A Abin e o grampo
Artigo publicado no jornal O Estado de S. Paulo de 09.05.2007.
Autor: Frederico Crissiúma de Figueiredo
O sigilo das comunicações é garantia essencial em qualquer Estado Democrático de Direito. No Brasil, a partir da Constituição de 1988, não poderia ser diferente. Por essa razão, foi alçado à condição de direito fundamental. O artigo 5o, XII, da Carta Política, prevê expressamente que “é inviolável o sigilo da correspondência, das comunicações telegráficas, de dados e das comunicações telefônicas”. A seguir, o próprio dispositivo constitucional aponta as únicas hipóteses que excepcionam a regra: “salvo, no último caso [comunicações telefônicas], por ordem judicial, nas hipóteses e na forma que a lei estabelecer para fins de investigação criminal ou instrução processual penal”.
Valendo-nos da premissa constitucional, causa surpresa a proposta apresentada pelo futuro Diretor da Agência Brasileira de Inteligência (Abin), Delegado Paulo Lacerda, ao solicitar ao Congresso a aprovação de lei que autorize o órgão a fazer escutas telefônicas.
A Abin tem suas funções elencadas na Lei no 9.883/99, e presta-se a fornecer subsídios ao Presidente da República nos assuntos de interesse nacional (art. 1o).
Verifica-se, portanto, a absoluta impossibilidade de a Abin proceder a qualquer interceptação telefônica, ainda que seja elaborada lei que o permita: essa interceptação nunca se prestará, como exige a Constituição Federal, à investigação criminal ou instrução processual penal.

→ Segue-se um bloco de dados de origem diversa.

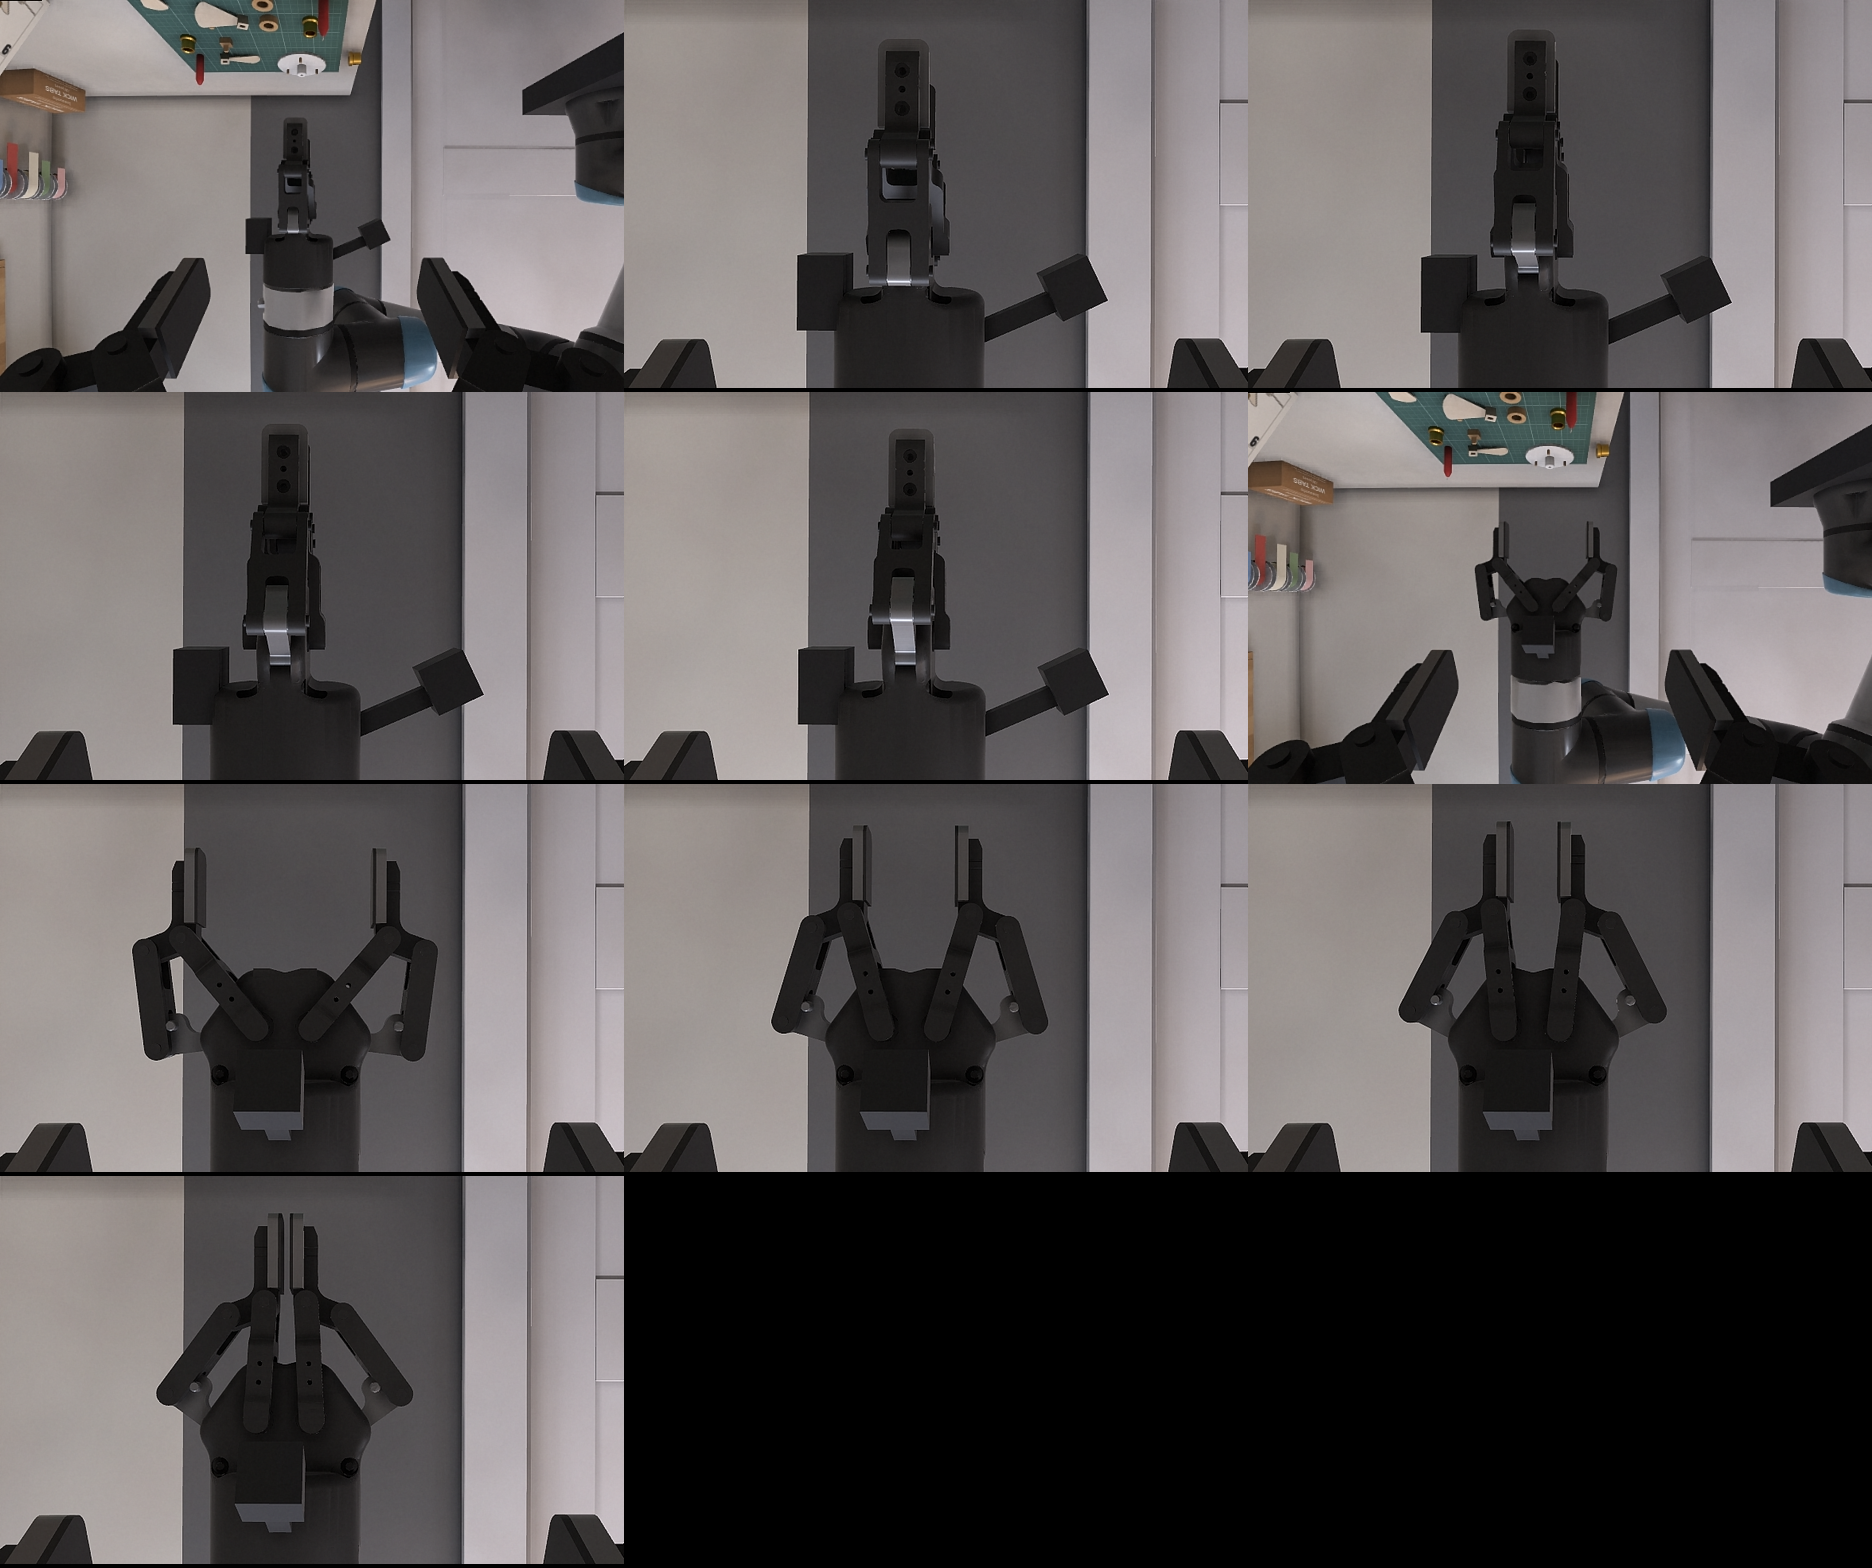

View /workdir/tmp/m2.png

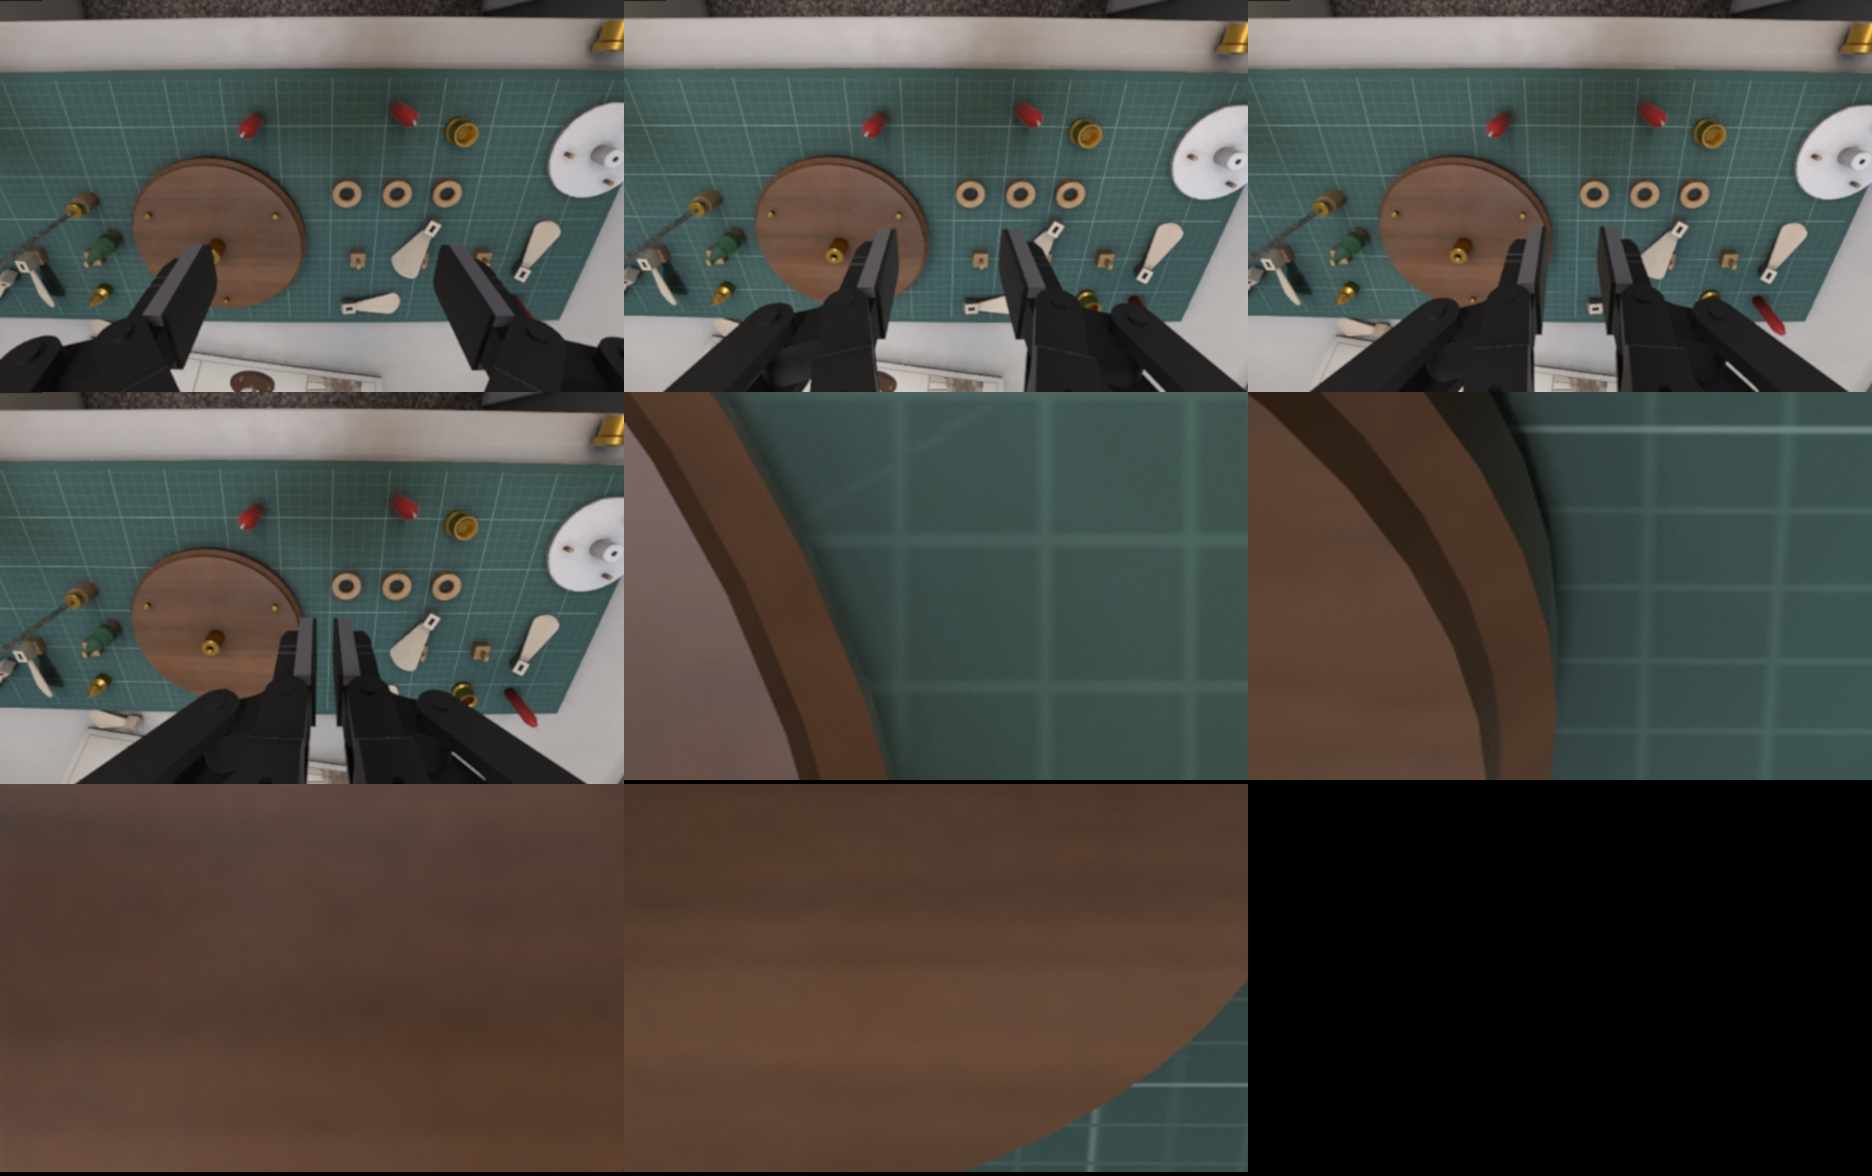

Estaríamos diante de manifesta e incontornável inconstitucionalidade. Não há, sequer, possibilidade de emenda constitucional sobre o assunto, por se tratar de cláusula pétrea, imutável.
Não se pode olvidar, por outro lado, que nossa sistemática legal não está preparada para evitar hipotéticos excessos cometidos pela Abin. Ao contrário das polícias civil e federal, sujeitas ao controle externo pelo Ministério Público, a Abin reporta-se diretamente ao Presidente da República, impedindo-se com isso, a efetiva fiscalização de suas atividades.
Por isso, num momento em que se questiona, no mundo inteiro, os limites da atuação estatal, em contraponto aos direitos e garantias individuais dos cidadãos, qualquer medida que pretenda ampliar o poder do Estado deve ser combatida.
Frederico Crissiúma de Figueiredo, Advogado criminalista, é integrante do escritório Castelo Branco Advogados Associados.